In The Mall, there is nowhere that stocks above a 20 (and yes, I did ring every shop just to make sure. Someone from Quiz excitedly told me that they sometimes carry an 18… thanks, but no thanks.) I was genuinely shocked to find this out. It makes me feel unwelcome in their passageways of shiny shops, as they clearly don’t want fatties like me wandering around and ruining the aesthetic they’ve cultivated by catering to people below a certain waist measurement.
Can Capitalism…help?
In 2016, the charmer that is Jeremy Hunt called obesity a ‘national emergency’. Also in 2016, according to Public Health England, 61% of the population was overweight. If we’re such a rapidly ballooning country, why can’t we buy clothes in person in more shops? If I’ve got capitalism right, there should be businessmen racing to cater to plus size people, as a growing (no pun intended) market and yet, no. Empty units in shopping centres aren’t filling up with ranges designed for a dimpled thigh or a rounded stomach – they remain empty and forlorn. From my point of view, this is a wonderland of opportunities to make some business savvy person a large sum by benefitting from the lack of options for people who don’t fit into the highstreets’s narrow world view of ‘beauty’.
People below a size 20 are presented with such a wide variety of options. Clothing for them adorns each rail and each shelf in the 72 shops available in these shopping hubs of Bristol. Have you ever thought about buying something just because it fits you? I have – it didn’t even look good. I was just thrilled to find it. The suggestions from some of my more thoughtless friends to go and buy something cheap from a charity shop or Primark do annoy me – thanks for the suggestion, lads, but it’s not that simple. Accessible, off-the rack clothing that is quick to find and purchase doesn’t really exist, especially not for a ‘going out’ outfit.

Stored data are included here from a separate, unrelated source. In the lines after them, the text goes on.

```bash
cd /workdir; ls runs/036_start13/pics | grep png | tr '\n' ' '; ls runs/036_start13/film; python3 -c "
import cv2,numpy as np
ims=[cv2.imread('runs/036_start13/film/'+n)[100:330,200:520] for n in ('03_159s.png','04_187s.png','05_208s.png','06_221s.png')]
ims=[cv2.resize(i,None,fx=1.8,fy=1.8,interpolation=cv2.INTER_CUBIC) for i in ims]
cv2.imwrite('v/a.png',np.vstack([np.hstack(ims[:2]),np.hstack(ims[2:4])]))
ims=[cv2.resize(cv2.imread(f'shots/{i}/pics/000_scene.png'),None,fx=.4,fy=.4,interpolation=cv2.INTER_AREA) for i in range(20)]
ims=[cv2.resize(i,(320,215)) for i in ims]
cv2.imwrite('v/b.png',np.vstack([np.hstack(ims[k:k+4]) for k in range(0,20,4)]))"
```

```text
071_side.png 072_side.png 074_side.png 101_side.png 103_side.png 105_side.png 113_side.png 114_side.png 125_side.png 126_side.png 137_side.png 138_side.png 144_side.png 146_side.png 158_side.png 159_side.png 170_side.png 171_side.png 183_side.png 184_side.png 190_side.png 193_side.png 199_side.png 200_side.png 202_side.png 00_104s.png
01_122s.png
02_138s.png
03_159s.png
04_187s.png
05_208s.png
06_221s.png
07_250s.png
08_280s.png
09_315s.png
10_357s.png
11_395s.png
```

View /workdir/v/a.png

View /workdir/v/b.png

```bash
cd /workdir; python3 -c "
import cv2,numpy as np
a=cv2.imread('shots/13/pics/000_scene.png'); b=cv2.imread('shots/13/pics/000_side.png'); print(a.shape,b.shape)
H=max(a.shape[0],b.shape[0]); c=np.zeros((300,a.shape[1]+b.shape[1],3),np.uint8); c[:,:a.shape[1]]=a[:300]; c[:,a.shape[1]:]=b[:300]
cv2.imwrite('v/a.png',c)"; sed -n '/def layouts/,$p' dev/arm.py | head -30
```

Have you ever thought about buying something just because it fits you? I have.
There’s also this weird, unspoken assumption that people who are considered plus size wish to be hidden. Is this why we are expected to wear nothing but clothing in black, grey and navy?
Why are we relegated to covering ourselves with baggy, unflattering clothing that hides the contours of our bodies? Imagine if the general public had to be confronted with- gasp! – skin that wasn’t stretched taught over a skinny frame.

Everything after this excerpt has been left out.